The attack is also a gift to the hapless Benjamin Netanyahu, Israel’s prime minister, whose incompetence was universally acknowledged just a day ago. Now, after botching the response to the worst terrorist attack in Israel’s history, Netanyahu’s government gathers credit for having repelled the most significant Iranian attack in Israel’s history. This morning, one could argue that Israel is safer than it has been since before October 7. “I think there are strategic opportunities,” the IDF spokesperson said in his briefing, and “we should look for those opportunities.” Netanyahu does not even have to launch a counterattack. Joe Biden has advised him that the U.S. will not support one, which relieves Netanyahu of the obligation. European countries that have criticized Israel over Gaza have stopped to condemn Iran instead.

But just because Netanyahu could decide to do nothing precipitous doesn’t mean that he will. He and his cabinet are constantly in search of new and ingenious ways to squander an opportunity. So today in the Middle East everyone is trying to imagine how they will misspend the credit Iran has just extended them. If Netanyahu behaves uncharacteristically, he could reach out to Israel’s Arab allies, and to its international critics, and try to reboot Gaza negotiations and bring home the Israeli hostages who are still alive. With Gaza at least partially in rubble and in famine conditions, and with essentially zero progress in negotiation with Hamas, some jolt to the status quo is necessary. Hamas has shown little interest in achieving a viable deal, and now its position has weakened slightly, because Iran seems so obviously disinclined to intervene in its favor by regionalizing the war. This reminder that Israel’s enemies are not limited to Hamas, and that Israel owes debts to its Arab friends who wish to see Gazans return to their homes (and who not-so-secretly also wish Israel could somehow eliminate Hamas without fuss once and for all), could catalyze a new Israeli reaction to the conflict.

​​These Arab allies deserve Israel’s gratitude. They also might be reminded of what is in their own interest. After all, Iran’s overseas ventures are not limited to Israel. Iran evidently feels free to violate Jordanian airspace as it pleases. If it is willing to swarm Israel with drones, why not Saudi Arabia too? It already attacked Abqaiq, Saudi Arabia’s largest oilfield, in 2019, an attack that went unanswered by Saudi Arabia and the United States. Iran, its Revolutionary Guards Corps at the front, has already wrecked Iraq, Yemen, and Lebanon. Who is next? The Gaza war has alienated Israel from these allies, and in particular from their citizens, who see images of the devastation daily on Al Jazeera. Now Israel can point to Iran’s aggression and disregard of national boundaries as a common cause with which to begin to undo that alienation.

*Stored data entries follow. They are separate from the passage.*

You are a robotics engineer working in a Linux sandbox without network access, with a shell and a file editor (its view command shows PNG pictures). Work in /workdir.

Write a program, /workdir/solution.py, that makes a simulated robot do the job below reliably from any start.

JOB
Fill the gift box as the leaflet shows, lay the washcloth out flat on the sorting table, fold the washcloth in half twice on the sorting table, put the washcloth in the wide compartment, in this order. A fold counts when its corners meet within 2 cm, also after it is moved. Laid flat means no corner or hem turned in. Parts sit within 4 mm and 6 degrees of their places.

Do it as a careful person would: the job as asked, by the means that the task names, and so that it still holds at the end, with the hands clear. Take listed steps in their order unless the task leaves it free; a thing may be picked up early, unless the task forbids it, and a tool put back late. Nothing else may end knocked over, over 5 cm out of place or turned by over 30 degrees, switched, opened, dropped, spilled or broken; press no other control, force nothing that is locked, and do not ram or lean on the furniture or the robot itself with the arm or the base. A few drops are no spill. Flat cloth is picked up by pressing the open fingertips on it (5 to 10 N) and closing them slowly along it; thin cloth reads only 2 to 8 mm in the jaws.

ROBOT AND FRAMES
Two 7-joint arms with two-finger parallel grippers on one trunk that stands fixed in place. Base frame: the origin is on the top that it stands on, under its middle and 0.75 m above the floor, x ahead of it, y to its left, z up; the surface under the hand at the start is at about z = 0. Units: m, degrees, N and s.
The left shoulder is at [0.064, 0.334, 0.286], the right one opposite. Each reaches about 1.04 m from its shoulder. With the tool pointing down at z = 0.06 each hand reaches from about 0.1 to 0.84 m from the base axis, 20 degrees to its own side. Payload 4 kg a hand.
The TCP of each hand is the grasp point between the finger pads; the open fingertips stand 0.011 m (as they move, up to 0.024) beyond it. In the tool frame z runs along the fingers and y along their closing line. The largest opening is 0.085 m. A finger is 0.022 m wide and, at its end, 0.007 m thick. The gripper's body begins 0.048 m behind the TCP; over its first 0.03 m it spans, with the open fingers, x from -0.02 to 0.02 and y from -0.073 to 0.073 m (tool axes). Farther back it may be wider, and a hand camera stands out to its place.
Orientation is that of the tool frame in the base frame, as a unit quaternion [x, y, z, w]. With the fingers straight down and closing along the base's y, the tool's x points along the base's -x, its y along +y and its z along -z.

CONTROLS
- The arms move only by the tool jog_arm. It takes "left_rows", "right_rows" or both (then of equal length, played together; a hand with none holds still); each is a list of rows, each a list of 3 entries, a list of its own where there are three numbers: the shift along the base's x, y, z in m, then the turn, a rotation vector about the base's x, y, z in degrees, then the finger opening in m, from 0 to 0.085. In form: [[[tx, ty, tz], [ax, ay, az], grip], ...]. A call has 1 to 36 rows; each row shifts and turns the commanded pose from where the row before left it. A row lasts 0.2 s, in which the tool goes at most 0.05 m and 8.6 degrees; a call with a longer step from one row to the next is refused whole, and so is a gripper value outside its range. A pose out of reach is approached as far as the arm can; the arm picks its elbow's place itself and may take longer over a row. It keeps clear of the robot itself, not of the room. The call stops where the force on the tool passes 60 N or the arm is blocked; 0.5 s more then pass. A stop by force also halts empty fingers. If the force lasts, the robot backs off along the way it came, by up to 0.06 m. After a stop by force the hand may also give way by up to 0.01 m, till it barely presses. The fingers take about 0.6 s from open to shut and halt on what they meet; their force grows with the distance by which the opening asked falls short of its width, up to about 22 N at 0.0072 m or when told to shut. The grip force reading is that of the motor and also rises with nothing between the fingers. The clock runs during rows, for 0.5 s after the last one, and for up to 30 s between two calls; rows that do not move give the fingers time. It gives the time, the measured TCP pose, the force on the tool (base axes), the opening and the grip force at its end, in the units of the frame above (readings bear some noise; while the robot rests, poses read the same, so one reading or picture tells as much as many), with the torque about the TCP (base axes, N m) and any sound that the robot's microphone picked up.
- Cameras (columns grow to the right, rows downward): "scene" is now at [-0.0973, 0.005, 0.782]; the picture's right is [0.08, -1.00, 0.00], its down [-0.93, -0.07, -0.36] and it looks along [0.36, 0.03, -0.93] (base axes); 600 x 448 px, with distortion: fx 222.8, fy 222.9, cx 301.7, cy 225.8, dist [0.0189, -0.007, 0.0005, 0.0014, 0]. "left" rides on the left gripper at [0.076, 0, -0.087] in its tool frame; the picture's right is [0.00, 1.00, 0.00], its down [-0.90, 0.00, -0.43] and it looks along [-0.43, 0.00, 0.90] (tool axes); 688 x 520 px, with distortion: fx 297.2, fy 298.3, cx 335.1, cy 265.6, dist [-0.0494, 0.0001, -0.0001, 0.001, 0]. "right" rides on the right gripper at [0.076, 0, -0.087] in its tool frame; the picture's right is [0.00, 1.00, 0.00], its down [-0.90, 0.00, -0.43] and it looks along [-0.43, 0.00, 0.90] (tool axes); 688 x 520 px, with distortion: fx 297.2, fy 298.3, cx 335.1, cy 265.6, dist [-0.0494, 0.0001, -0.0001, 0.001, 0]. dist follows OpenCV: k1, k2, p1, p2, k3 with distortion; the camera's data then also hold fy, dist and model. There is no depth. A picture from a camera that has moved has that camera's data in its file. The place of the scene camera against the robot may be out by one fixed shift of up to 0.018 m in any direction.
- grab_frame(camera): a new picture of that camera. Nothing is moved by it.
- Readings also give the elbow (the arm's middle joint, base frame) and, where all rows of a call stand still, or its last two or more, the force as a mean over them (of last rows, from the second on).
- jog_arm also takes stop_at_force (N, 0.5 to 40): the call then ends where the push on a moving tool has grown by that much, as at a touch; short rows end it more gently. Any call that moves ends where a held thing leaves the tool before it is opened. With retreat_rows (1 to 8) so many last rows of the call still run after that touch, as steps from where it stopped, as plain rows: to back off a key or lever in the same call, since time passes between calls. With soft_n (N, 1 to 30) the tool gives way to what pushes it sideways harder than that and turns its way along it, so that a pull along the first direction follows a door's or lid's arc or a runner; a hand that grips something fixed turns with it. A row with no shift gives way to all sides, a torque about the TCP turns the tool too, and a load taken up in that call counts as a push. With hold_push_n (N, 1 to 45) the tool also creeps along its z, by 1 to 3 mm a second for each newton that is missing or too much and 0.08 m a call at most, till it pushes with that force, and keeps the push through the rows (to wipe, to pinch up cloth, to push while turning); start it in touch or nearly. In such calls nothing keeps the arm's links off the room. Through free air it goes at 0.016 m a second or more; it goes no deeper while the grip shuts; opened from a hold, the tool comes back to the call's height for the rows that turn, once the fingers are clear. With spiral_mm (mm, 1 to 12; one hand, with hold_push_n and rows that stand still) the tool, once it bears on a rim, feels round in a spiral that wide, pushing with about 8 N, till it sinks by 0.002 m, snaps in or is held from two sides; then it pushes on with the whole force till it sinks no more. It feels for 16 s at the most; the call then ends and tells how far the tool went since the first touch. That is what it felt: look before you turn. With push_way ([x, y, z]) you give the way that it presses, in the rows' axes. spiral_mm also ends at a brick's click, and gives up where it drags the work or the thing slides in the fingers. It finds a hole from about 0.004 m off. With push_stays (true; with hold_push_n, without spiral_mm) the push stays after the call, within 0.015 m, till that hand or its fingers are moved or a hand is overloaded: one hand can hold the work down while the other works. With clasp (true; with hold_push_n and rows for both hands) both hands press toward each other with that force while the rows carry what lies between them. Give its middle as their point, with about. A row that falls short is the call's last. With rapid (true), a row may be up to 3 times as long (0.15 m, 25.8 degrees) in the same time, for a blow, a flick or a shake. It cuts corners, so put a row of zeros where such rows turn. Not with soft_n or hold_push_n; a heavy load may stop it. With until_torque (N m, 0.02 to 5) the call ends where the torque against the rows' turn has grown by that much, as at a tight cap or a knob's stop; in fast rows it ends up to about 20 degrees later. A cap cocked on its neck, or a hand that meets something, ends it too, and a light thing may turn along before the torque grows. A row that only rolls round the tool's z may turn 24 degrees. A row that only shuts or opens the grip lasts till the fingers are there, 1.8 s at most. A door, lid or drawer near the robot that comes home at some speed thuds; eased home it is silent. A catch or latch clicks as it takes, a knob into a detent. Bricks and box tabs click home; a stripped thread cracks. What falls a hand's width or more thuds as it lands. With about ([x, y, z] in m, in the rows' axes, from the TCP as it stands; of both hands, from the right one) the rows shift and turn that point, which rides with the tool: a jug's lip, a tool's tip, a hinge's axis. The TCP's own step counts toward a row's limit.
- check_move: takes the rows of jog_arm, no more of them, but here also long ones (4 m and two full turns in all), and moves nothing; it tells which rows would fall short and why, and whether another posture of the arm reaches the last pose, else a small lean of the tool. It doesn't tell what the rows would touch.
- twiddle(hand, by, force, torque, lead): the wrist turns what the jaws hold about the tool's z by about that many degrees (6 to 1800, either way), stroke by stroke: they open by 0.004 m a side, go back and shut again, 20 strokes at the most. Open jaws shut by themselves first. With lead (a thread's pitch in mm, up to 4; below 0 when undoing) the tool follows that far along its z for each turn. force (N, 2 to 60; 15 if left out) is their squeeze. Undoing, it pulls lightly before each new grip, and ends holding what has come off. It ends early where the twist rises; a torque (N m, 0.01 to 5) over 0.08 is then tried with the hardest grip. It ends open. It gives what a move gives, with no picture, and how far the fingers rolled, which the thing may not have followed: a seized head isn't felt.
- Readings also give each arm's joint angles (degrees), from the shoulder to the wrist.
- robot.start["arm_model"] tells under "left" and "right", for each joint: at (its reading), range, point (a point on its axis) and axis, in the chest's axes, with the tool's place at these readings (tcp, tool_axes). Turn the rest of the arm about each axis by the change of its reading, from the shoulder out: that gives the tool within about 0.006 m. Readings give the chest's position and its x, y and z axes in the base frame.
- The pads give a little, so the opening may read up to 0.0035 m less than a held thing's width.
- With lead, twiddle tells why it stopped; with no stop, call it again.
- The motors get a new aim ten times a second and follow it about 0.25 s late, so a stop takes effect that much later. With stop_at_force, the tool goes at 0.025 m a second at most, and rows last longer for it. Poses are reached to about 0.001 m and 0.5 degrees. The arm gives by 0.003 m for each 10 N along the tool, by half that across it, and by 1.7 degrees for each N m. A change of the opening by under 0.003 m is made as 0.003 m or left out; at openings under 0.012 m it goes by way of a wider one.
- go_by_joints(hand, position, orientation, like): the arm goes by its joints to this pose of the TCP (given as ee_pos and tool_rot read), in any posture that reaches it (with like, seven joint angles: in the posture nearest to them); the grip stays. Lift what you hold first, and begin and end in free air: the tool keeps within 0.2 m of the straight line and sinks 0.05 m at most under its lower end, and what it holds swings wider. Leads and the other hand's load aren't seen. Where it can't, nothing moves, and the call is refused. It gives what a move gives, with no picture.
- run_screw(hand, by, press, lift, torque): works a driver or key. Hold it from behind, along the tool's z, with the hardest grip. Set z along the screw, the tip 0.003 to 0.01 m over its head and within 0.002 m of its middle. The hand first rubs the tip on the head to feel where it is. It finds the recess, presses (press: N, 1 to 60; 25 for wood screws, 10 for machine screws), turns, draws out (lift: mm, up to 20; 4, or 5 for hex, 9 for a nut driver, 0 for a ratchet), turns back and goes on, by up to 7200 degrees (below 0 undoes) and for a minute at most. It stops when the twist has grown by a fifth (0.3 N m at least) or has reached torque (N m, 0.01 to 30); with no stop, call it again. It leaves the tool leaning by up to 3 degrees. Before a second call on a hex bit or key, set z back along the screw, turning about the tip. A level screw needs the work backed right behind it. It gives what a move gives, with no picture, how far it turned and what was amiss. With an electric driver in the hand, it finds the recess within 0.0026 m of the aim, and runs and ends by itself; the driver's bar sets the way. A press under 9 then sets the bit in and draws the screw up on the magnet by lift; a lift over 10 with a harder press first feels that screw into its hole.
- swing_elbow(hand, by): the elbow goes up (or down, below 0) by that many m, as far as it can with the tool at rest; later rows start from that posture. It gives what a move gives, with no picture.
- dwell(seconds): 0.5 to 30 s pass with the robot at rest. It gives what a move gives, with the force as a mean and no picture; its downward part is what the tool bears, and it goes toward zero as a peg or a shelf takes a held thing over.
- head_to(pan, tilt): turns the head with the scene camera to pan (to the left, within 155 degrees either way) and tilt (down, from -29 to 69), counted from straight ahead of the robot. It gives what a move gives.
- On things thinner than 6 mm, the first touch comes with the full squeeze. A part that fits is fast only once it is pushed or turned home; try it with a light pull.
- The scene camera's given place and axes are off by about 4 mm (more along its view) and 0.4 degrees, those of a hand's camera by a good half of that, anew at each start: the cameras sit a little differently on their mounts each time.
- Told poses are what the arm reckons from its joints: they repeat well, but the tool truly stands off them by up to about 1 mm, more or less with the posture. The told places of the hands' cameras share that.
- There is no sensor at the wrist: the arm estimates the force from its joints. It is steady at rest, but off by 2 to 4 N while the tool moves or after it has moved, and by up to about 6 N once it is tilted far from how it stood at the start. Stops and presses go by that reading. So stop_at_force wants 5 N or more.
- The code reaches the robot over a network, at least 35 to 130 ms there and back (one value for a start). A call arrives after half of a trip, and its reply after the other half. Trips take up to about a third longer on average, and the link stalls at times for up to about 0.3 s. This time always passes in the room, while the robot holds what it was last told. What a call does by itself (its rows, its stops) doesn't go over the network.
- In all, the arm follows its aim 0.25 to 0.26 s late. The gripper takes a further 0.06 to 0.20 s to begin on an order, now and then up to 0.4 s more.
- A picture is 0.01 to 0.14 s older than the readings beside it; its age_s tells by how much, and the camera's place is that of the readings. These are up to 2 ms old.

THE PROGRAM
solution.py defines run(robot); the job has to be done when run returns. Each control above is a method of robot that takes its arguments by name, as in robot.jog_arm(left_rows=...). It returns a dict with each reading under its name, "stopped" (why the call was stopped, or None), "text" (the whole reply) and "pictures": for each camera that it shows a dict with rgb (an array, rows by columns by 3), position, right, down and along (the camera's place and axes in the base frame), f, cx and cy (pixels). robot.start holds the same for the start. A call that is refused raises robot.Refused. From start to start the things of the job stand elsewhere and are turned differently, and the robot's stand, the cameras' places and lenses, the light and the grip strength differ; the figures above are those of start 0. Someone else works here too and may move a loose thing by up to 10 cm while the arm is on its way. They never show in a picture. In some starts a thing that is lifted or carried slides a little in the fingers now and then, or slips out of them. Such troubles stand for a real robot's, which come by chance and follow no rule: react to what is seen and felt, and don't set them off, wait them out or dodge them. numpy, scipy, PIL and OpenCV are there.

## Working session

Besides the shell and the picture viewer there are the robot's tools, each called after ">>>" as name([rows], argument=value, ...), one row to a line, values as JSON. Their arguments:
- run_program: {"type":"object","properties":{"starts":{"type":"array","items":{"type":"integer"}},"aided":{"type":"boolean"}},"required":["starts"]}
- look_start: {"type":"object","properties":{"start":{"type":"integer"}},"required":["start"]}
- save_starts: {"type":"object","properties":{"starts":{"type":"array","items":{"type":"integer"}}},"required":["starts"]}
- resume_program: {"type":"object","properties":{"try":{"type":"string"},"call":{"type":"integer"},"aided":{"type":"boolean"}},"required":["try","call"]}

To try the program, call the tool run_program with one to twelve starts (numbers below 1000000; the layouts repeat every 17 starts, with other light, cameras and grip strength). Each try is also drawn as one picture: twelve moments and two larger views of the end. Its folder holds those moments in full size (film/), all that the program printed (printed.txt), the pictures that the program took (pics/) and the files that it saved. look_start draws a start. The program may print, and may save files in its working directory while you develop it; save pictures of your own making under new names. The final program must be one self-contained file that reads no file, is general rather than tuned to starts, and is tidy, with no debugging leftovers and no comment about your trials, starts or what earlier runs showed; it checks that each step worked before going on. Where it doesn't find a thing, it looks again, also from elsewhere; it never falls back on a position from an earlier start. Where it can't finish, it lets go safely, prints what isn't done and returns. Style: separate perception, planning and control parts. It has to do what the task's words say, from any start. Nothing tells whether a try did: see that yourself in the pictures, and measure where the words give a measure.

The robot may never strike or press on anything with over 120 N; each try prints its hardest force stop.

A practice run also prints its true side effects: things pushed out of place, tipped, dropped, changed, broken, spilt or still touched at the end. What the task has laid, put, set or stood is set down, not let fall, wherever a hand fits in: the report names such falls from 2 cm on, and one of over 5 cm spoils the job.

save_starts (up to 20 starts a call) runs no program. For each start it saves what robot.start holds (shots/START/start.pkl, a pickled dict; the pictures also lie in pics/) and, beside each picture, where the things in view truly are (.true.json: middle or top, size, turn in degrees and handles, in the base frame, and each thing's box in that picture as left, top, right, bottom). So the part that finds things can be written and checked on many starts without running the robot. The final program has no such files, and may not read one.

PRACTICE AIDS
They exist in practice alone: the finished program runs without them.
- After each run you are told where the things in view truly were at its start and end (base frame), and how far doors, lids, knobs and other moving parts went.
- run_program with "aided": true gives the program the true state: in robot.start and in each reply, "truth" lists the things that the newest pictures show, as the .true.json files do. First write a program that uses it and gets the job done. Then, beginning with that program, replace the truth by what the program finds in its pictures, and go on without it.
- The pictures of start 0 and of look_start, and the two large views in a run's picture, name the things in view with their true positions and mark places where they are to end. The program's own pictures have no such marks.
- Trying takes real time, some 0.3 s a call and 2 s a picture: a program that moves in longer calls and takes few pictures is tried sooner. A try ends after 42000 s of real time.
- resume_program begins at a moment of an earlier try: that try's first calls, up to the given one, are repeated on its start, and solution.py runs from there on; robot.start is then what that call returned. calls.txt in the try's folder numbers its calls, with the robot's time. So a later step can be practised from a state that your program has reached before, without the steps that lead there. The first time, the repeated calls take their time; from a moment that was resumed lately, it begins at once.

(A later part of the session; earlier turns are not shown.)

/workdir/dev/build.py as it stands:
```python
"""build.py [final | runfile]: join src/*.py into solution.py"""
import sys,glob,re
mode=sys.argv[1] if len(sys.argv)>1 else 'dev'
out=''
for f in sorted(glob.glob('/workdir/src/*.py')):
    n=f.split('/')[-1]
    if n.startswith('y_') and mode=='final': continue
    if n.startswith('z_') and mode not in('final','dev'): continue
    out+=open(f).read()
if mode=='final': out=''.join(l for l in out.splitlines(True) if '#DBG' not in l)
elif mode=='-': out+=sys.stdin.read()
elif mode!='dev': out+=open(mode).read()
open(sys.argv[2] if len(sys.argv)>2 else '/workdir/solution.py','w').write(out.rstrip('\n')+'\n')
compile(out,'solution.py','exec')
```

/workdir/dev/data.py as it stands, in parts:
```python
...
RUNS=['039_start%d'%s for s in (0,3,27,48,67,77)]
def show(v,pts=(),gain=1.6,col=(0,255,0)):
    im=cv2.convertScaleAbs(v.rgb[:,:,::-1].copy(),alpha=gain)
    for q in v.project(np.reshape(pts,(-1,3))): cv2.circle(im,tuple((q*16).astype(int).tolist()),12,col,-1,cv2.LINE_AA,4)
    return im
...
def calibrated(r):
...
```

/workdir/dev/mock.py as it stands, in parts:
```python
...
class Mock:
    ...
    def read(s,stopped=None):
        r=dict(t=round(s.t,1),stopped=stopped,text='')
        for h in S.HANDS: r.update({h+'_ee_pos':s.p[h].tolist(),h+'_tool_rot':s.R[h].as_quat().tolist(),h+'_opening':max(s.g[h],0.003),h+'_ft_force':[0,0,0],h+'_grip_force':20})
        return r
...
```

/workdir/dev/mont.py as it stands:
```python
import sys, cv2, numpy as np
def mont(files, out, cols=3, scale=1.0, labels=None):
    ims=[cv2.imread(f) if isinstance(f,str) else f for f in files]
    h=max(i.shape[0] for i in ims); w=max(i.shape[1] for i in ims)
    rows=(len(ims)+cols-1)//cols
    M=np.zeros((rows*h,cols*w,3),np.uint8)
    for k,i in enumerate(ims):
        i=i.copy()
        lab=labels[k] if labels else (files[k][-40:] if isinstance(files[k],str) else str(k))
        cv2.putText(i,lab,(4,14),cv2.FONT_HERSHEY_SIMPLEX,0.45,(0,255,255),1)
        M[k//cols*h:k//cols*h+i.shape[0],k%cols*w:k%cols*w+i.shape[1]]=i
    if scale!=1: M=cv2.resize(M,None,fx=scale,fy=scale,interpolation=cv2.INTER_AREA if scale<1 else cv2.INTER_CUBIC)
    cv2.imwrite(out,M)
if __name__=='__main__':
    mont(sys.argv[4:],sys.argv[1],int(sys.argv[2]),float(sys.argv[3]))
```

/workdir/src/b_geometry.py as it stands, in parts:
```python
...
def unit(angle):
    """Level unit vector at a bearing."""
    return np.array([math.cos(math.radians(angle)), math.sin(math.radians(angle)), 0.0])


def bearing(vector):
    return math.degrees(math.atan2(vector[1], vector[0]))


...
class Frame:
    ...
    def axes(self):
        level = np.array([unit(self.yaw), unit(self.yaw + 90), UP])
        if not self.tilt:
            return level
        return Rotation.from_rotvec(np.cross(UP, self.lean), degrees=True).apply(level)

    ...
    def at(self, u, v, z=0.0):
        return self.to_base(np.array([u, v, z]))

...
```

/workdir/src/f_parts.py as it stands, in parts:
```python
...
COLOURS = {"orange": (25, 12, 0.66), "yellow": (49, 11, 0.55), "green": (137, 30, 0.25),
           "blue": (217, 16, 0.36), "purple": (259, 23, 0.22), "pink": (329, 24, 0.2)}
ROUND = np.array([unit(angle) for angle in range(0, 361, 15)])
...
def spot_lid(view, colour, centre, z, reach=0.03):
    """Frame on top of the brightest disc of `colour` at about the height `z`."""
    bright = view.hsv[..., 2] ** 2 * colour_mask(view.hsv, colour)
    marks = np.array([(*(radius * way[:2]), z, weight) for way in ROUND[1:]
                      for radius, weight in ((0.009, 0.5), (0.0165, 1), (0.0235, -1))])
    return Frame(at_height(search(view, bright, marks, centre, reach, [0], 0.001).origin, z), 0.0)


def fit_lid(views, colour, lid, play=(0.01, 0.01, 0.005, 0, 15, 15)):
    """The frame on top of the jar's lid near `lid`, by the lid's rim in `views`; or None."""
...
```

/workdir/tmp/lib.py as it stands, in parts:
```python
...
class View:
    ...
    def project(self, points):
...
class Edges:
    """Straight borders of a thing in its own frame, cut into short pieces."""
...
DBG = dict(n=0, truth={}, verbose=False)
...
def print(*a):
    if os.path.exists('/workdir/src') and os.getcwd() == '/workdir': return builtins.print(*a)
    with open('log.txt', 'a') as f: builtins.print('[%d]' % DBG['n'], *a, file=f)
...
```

Netanyahu’s government is beholden to right-wing elements that have made a hostage deal difficult to strike and post-invasion Gaza planning almost non-existent. These same right-wing elements want retaliation: If Iran sends 300 drones and missiles to Israel, Israel should send 300 back. (Unlike the Iranian ones, many of the Israeli ones will reach their targets.) Now could be the moment for Netanyhu to tell his right flank to stand down. The reasons Israel is not on a war footing this morning—children are merely in Zoom lessons today, and there have been no further call-ups of reserve troops—are technological (an incredible air-defense system) and diplomatic (a partnership extending from the Levant to the Persian Gulf), not ideological. Many Israelis would welcome a shift back to a national-security-focused right, and away from a fundamentalist religious one. Not long ago, Netanyahu had a sort of proprietary hold on that position in Israeli politics. Now the religious right has a hold on him.

Netanyahu is a master of self-preservation, and he knows he likely will not be the one to lead such a shift. His instinct to stay in power would, in that case, come into conflict with his instinct to preserve and improve Israel’s geostrategic position. Unfortunately, in the contest between those two instincts, the outcome is unlikely to be anything close to a tie.